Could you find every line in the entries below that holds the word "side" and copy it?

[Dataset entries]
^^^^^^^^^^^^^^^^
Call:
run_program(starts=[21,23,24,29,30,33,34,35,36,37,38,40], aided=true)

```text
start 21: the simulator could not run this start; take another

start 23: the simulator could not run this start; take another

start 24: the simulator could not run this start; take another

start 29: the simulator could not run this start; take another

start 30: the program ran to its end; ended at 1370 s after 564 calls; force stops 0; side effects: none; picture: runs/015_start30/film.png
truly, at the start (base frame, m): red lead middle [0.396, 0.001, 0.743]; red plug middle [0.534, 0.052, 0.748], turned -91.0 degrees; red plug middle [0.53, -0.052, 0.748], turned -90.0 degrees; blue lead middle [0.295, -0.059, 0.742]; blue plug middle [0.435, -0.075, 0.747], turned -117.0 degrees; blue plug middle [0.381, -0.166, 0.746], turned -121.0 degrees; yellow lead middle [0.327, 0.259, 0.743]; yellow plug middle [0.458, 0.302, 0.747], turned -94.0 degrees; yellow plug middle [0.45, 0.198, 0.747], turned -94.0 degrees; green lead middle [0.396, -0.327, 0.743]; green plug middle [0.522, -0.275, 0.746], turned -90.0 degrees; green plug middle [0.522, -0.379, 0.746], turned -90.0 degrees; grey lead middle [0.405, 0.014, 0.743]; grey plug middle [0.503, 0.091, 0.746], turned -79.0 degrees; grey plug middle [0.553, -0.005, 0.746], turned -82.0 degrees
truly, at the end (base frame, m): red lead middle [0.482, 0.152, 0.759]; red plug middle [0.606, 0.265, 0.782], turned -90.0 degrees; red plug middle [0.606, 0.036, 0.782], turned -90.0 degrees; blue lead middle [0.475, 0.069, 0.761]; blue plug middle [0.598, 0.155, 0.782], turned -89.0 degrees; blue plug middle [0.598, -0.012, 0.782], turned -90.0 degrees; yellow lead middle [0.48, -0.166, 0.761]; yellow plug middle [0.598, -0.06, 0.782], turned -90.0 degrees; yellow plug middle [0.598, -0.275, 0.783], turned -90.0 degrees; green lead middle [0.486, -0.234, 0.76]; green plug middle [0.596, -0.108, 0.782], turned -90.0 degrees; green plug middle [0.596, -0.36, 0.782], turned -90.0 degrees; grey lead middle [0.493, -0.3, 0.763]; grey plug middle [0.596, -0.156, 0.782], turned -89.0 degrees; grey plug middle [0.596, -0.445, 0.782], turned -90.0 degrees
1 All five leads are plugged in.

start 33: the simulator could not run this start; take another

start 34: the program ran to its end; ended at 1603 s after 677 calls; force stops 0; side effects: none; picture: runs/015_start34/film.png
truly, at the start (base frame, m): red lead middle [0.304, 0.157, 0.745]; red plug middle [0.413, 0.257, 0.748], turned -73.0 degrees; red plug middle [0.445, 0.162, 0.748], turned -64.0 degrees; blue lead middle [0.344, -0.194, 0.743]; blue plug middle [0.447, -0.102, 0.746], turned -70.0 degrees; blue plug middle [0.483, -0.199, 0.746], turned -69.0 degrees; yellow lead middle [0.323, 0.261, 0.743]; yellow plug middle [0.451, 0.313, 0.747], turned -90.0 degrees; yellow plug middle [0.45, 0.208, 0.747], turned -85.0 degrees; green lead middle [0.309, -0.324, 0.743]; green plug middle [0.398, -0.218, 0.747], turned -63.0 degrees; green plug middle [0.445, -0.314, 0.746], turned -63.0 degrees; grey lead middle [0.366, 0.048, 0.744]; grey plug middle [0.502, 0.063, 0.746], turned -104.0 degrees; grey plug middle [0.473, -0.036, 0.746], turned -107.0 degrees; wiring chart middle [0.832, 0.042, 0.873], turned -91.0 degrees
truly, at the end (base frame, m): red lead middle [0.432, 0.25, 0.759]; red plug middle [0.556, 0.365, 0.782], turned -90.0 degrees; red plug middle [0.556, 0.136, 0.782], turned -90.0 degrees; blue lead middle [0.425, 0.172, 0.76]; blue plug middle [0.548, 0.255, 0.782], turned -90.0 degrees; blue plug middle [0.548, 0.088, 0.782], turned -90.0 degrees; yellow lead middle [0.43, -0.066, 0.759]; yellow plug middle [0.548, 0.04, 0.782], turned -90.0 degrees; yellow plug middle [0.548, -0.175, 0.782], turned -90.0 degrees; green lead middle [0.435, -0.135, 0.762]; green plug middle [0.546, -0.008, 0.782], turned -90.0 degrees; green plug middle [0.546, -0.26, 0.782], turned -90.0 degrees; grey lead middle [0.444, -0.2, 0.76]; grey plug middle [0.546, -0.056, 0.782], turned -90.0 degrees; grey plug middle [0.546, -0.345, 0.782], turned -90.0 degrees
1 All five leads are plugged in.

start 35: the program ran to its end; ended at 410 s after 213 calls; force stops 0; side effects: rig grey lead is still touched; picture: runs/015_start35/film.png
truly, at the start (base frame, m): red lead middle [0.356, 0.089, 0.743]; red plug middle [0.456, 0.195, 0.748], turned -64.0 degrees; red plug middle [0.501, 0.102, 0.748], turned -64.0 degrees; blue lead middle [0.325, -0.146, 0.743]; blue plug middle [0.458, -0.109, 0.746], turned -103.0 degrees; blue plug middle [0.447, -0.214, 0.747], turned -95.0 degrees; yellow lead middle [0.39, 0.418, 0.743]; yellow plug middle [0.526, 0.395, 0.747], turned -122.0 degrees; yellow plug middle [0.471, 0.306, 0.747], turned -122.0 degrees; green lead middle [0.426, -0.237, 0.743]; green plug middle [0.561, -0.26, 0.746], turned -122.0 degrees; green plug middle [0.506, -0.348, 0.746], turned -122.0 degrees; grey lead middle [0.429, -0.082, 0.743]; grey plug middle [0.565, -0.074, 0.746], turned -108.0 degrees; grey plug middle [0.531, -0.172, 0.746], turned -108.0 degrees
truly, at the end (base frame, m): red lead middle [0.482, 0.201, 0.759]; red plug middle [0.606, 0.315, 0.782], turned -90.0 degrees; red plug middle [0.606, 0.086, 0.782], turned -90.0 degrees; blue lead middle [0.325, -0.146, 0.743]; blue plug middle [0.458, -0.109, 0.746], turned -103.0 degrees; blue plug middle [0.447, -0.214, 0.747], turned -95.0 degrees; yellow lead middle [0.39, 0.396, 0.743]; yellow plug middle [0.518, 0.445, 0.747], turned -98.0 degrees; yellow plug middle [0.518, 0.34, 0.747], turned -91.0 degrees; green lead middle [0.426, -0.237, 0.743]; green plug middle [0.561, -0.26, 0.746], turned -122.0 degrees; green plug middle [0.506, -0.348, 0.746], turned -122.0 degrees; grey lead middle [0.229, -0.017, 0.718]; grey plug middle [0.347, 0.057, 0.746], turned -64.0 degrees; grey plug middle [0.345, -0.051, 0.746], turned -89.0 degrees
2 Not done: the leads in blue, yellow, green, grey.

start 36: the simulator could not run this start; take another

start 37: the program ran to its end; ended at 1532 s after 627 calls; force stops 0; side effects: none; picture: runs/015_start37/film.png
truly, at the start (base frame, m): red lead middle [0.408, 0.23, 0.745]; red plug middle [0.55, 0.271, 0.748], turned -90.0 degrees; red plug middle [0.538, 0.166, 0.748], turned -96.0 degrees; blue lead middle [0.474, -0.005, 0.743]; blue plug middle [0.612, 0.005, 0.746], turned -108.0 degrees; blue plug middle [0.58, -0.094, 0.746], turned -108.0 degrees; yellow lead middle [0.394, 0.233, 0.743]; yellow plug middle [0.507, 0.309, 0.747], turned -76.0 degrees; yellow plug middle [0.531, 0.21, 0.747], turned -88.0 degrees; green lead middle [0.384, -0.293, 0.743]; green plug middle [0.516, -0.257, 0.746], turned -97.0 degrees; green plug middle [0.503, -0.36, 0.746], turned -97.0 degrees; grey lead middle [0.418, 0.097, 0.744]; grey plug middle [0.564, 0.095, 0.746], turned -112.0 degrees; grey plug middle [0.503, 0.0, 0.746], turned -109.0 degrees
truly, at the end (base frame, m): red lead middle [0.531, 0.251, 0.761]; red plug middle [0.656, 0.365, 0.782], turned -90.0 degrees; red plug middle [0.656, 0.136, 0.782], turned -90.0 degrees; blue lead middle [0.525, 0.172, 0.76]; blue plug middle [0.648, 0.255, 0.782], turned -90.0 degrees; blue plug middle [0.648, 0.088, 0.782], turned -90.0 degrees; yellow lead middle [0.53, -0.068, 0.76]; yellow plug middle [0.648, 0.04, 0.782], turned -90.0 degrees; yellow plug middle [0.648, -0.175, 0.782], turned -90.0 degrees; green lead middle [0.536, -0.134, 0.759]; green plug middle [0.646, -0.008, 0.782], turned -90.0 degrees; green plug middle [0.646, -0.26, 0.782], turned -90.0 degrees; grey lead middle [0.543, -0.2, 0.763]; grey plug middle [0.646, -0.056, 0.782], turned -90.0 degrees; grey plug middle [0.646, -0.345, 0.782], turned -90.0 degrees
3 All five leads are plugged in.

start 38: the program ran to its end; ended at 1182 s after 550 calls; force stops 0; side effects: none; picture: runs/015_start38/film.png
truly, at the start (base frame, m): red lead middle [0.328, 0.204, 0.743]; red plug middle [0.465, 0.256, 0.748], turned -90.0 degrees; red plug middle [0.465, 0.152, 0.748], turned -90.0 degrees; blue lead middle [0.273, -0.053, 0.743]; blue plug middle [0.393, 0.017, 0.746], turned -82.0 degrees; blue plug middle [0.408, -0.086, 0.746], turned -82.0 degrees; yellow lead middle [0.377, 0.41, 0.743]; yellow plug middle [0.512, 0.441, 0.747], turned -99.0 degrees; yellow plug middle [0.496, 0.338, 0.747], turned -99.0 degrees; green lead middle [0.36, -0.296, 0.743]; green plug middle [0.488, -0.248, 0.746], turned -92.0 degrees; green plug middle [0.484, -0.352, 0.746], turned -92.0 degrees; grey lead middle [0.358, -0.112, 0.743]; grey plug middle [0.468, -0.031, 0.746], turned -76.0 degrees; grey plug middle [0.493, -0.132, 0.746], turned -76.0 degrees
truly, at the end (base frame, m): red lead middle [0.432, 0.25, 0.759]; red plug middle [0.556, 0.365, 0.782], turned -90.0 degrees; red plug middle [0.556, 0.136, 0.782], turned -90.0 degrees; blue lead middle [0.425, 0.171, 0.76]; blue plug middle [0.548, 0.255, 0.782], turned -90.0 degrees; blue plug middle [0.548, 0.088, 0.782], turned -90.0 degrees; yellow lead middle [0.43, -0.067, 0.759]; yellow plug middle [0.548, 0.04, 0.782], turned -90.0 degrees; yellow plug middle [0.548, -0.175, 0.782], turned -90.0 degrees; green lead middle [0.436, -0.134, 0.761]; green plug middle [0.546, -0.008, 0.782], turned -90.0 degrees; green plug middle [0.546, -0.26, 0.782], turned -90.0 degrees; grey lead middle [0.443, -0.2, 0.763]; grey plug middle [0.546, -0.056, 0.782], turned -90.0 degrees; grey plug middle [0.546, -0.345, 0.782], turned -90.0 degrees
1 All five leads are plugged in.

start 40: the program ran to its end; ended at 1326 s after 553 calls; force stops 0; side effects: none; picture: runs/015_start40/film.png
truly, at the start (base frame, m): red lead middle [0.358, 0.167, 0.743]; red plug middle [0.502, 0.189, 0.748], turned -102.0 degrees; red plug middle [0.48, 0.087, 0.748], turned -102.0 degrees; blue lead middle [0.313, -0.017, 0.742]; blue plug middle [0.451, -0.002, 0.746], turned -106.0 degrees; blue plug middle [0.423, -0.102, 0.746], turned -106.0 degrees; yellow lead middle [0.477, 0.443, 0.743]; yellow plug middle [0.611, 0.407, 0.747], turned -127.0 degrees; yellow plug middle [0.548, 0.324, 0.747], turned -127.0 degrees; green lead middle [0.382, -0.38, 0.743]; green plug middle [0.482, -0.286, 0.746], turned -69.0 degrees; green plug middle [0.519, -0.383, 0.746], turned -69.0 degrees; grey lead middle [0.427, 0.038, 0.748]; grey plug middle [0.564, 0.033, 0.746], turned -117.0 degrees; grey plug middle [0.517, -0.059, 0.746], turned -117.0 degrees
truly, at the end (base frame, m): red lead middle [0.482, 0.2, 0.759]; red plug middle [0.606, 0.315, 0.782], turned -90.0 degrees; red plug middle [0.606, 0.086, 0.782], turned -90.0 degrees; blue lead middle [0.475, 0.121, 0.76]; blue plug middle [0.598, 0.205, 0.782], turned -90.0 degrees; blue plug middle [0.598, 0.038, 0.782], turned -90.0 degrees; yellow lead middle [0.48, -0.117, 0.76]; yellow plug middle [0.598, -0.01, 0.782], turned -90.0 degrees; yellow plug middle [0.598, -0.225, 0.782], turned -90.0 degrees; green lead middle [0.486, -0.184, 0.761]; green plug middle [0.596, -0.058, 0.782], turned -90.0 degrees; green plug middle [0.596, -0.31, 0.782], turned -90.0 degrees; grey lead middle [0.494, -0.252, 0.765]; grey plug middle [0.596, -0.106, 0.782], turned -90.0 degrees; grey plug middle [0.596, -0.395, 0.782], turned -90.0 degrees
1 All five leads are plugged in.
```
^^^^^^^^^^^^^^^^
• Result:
start 30: the program ran to its end; ended at 1370 s after 564 calls; force stops 0; side effects: none; picture: runs/015_start30/film.png
start 34: the program ran to its end; ended at 1603 s after 677 calls; force stops 0; side effects: none; picture: runs/015_start34/film.png
start 35: the program ran to its end; ended at 410 s after 213 calls; force stops 0; side effects: rig grey lead is still touched; picture: runs/015_start35/film.png
start 37: the program ran to its end; ended at 1532 s after 627 calls; force stops 0; side effects: none; picture: runs/015_start37/film.png
start 38: the program ran to its end; ended at 1182 s after 550 calls; force stops 0; side effects: none; picture: runs/015_start38/film.png
start 40: the program ran to its end; ended at 1326 s after 553 calls; force stops 0; side effects: none; picture: runs/015_start40/film.png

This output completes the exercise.